Countries should consider requiring pharmaceutical companies to collect and destroy unused or expired medicines that they have put on the market, the Organisation for Economic Co-operation and Development (OECD) has said.
In its report ‘Management of pharmaceutical household waste: Limiting environmental impacts of unused or expired medicine‘, published on 10 May 2022, the OECD called for “policy interventions aimed at preventing and collecting unused medicines”, amid warnings that the amount of unused medicines that become household waste was increasing.
The report said the implications of the improper disposal of unused or expired medicines (UEM) include public health risks around misuse of medicines obtained from waste bins, the development of antimicrobial resistant bacteria from the discharge of antibiotics into environmental systems and “economic losses” from wasted healthcare resources.
The report comes after researchers detected “potentially harmful concentrations” of pharmaceuticals in more than a quarter of water samples taken from 258 rivers around the world.
To mitigate these issues, the OECD recommended countries consider collecting medicines separately from household waste and setting up “marketplaces and redistribution platforms for unused close-to-expiry-date medicines”.
“Where there is a risk that medicine disposed in mixed waste can leach or be misused, separate collection is recommended to reduce environmental and public health impacts,” the report says.
“Extended producer responsibility (EPR) schemes have shown to be an effective approach to organise environmentally sound separate collection and treatment.”
The report explains that EPR schemes require “pharmaceutical companies to collect and destroy unwanted pharmaceuticals that they have put on the market, [shifting] the economic and organisational burden of unused drugs collection and disposal from the government to the pharmaceutical industry”.
“As a result, EPR implements the ‘producer pays principle’, moving waste management costs from taxpayers to producers,” the report continues, adding that these types of schemes are already running in France, Spain and Portugal.
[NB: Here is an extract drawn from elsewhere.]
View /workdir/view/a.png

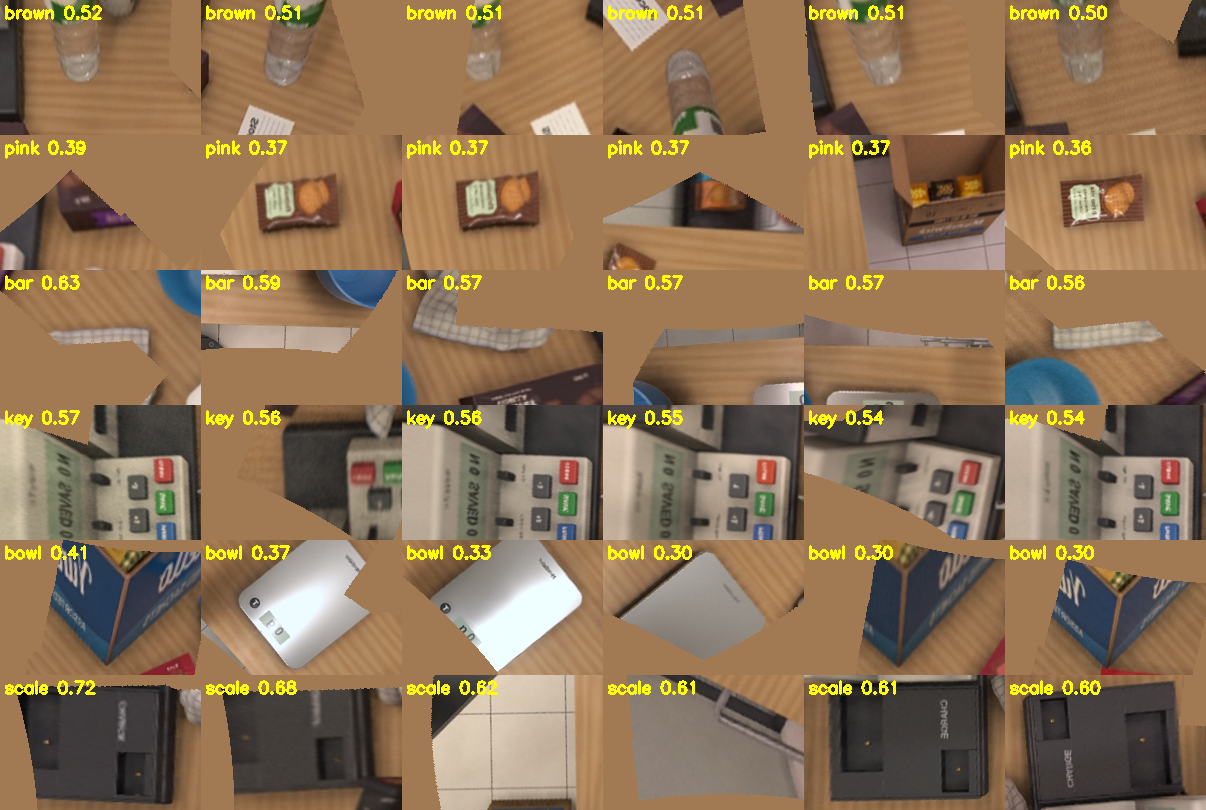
In France, where the report says 62% of all unused or expired medicines are returned to pharmacies for disposal, pharmaceutical companies “finance the collection and disposal of unused drugs from households and pharmacies act as collection points”, with all pharmacies required to participate in the scheme.
In contrast, data cited in the report show that, as of 2006, 22% of medicines in the UK were returned to pharmacies for disposal, 63% were discarded in household waste and 11% were emptied in the sink or toilet.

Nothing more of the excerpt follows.